Pedro tenía toda la razón. Ella lo había abrazado también, automáticamente, y se había quedado colgada de su cuello.
—¿Y eres un experto en la materia?
Pedro apoyó la mejilla en su cabeza.
—Pues sí.
Pensándolo bien, seguramente sí lo era. Habría tenido que consolar a mucha gente que vivía en el campo de refugiados. Y su propio conocimiento del dolor provenía de su infancia.
—No sé mucho de bebés —dijo Pedro—, pero Maria me ha dicho que Olivia lo superará, y seguro que Maria sabe de lo que está hablando.
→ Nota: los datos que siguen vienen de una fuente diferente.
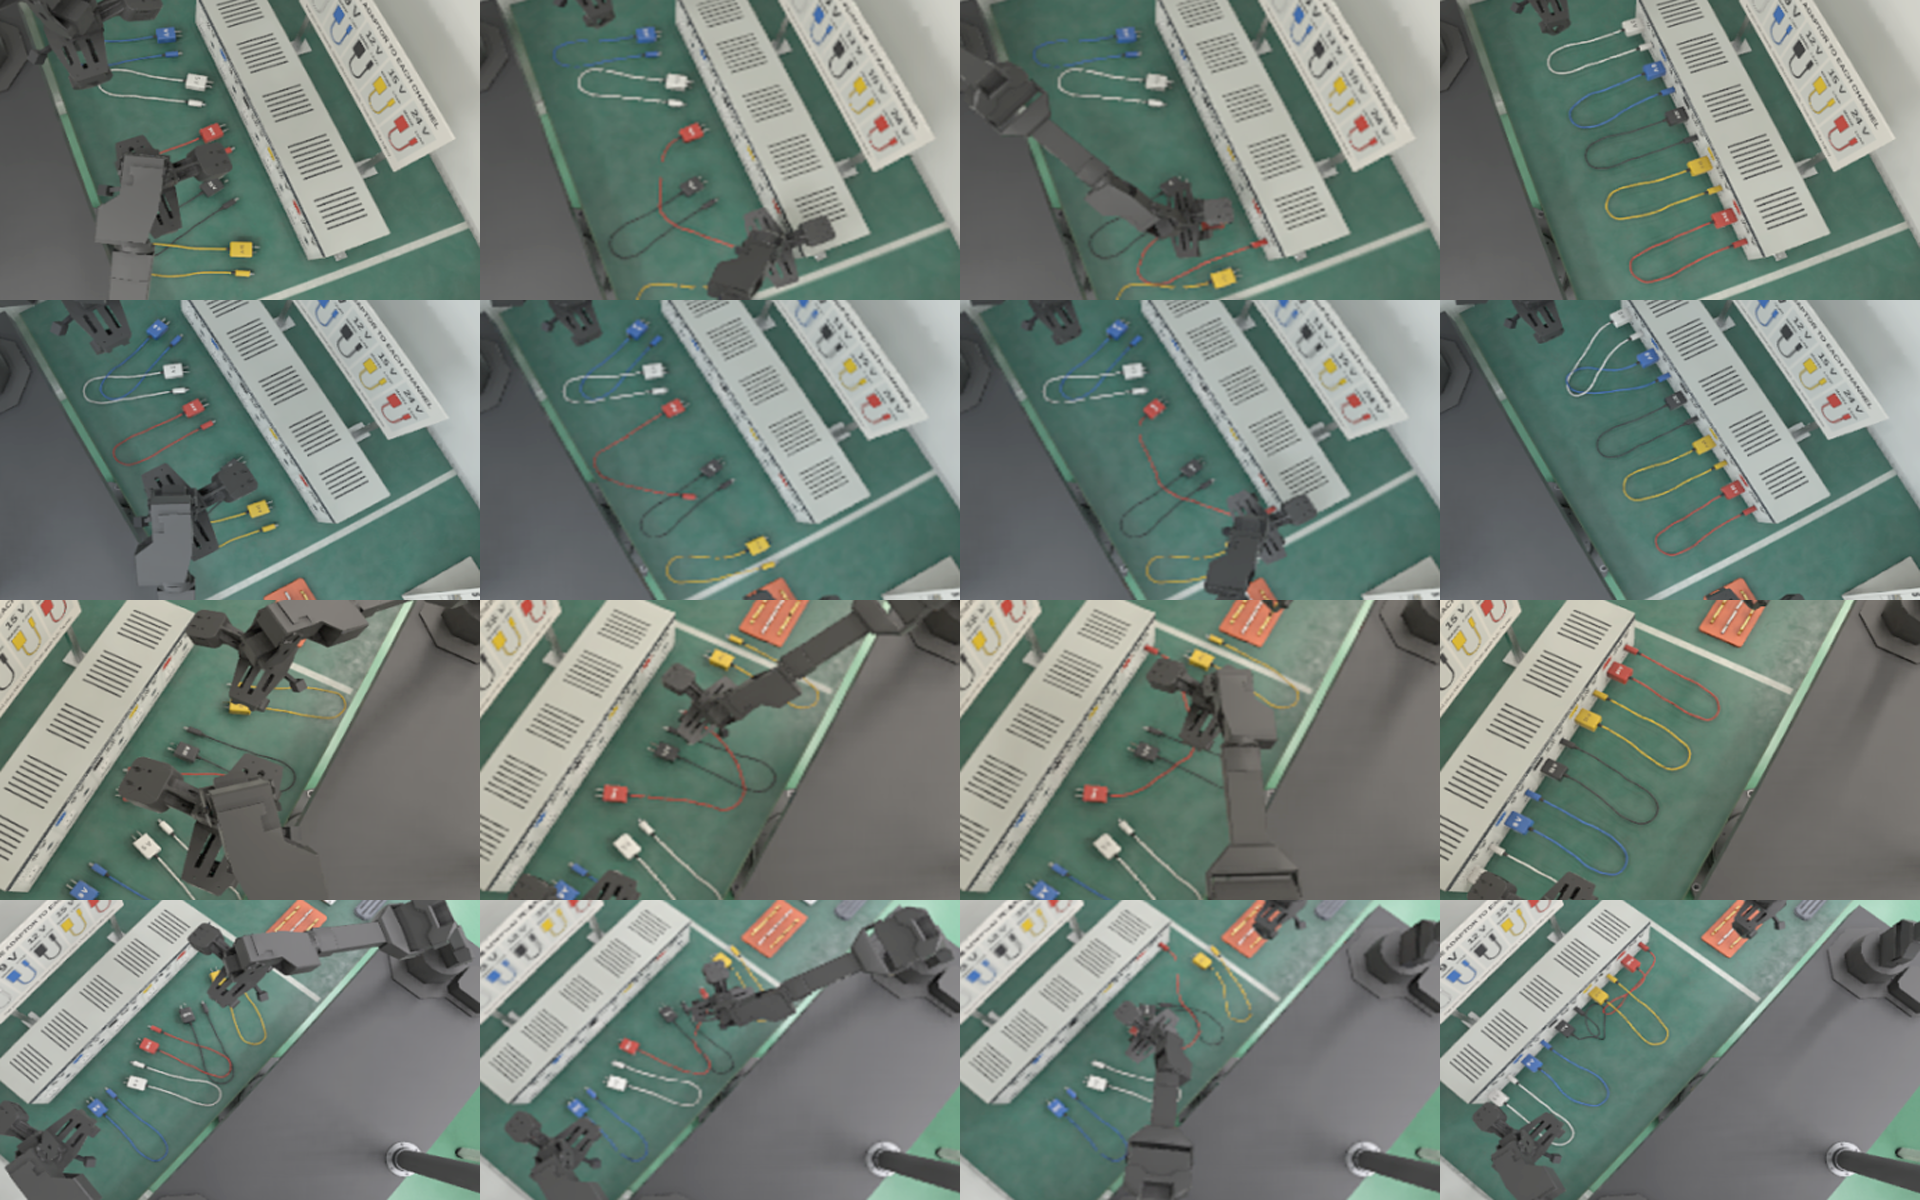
Se siente culpable por haber hecho que durmierais juntas la primera noche. Ella no pensó en cómo iba a reaccionar la niña cuando se despertara y viera a una ext... a alguien a la que no está acostumbrada en la habitación.
—Soy su madre —lloriqueó Paula—, y ella me tiene miedo.
—Se acordará de ti —dijo Pedro suavemente mientras le acariciaba la espalda como Maria había acariciado a Olivia.
—Quizá no. Quizá tenga que empezar desde cero, y todo será como si la hubiera adoptado. Oh, Pedro, ¿por qué no volviste antes a casa?
—Ojalá lo hubiera hecho. Oh, Pau. Voy a tardar cien vidas en compensarte por todo el dolor que te he causado. Y que todavía puedo causarte, maldita sea.
Inmediatamente, ella lamentó haberlo usado como chivo expiatorio.
—Pedro, no debería haber dicho esto. Éste es mi problema. Yo soy la que se quedó embarazada, y yo soy la que pensó que podría mantener mi identidad en secreto.
—Y yo debería haberme alejado de ti en cuanto te conocí. Lo sabía. Pero fui débil, y me engañé diciéndome que si todo lo manteníamos en secreto, contenido, no se complicaría.
—Se ha complicado.
—Ya me he dado cuenta. Y todo ha sido culpa mía.
—No, Pedro, no es cierto...
—No intentes negarlo, Pau. Todo el mundo sabe que los anticonceptivos fallan de vez en cuando. Yo te hice el amor... muchas veces. No debería haberme marchado del país sin asegurarme de que estabas bien. Si lo hubiera hecho, nada de esto habría sucedido.
—De todos modos, a mí me estaría persiguiendo éste loco.
El sacudió la cabeza.
—No.
—¿No?
—Yo me habría deshecho de él hace mucho tiempo.
Paula suspiró.
—Eres un buen hombre, Pedro. Gracias por haber venido a consolarme. Creo que me siento mejor.
—Me alegro —respondió él. De repente, su atención se desvió del rostro de Paula, y se dio cuenta de que no llevaba sujetador bajo el camisón. Pedro tragó saliva y la miró a los ojos—. ¿Has dormido bien?
—No.
Él la abrazó con más fuerza aún.
—Pau...
—No —dijo ella, aunque su mirada la estaba excitando.
—Me estoy volviendo loco.
Y ella también. Notó que su firmeza se tambaleaba un poco ante la fuerza de su deseo.
—Pedro, estamos en el baño, por Dios.
—Podrías apoyarte en esa encimera —murmuró él, y la tomó por las nalgas para apretarla contra su erección—. Soy un hombre desesperado, Pau. Dame cinco minutos. Sé que podemos hacerlo en cinco minutos. Una vez lo hicimos en cuatro, ¿te acuerdas?
Ella se acordaba bien, pero aquellos recuerdos no la estaban ayudando a ser fuerte.
—Te necesito. Necesito estar dentro de ti —dijo él, intentando seducirla con un tono de voz ronco que nunca le había fallado.
Y ella lo deseaba, también, pero sacudió la cabeza.
—No es una buena idea —dijo, aunque tenía la respiración entrecortada—. Además, no tienes preservativos.
—Eso es lo que tú te crees. Supongo que se te ha olvidado que fui boy scout.
—¿De verdad tienes...?
—Los tengo y los tendré. Siempre, por si acaso cambias de opinión —la acarició por última vez y la soltó—. Nos vemos en el desayuno.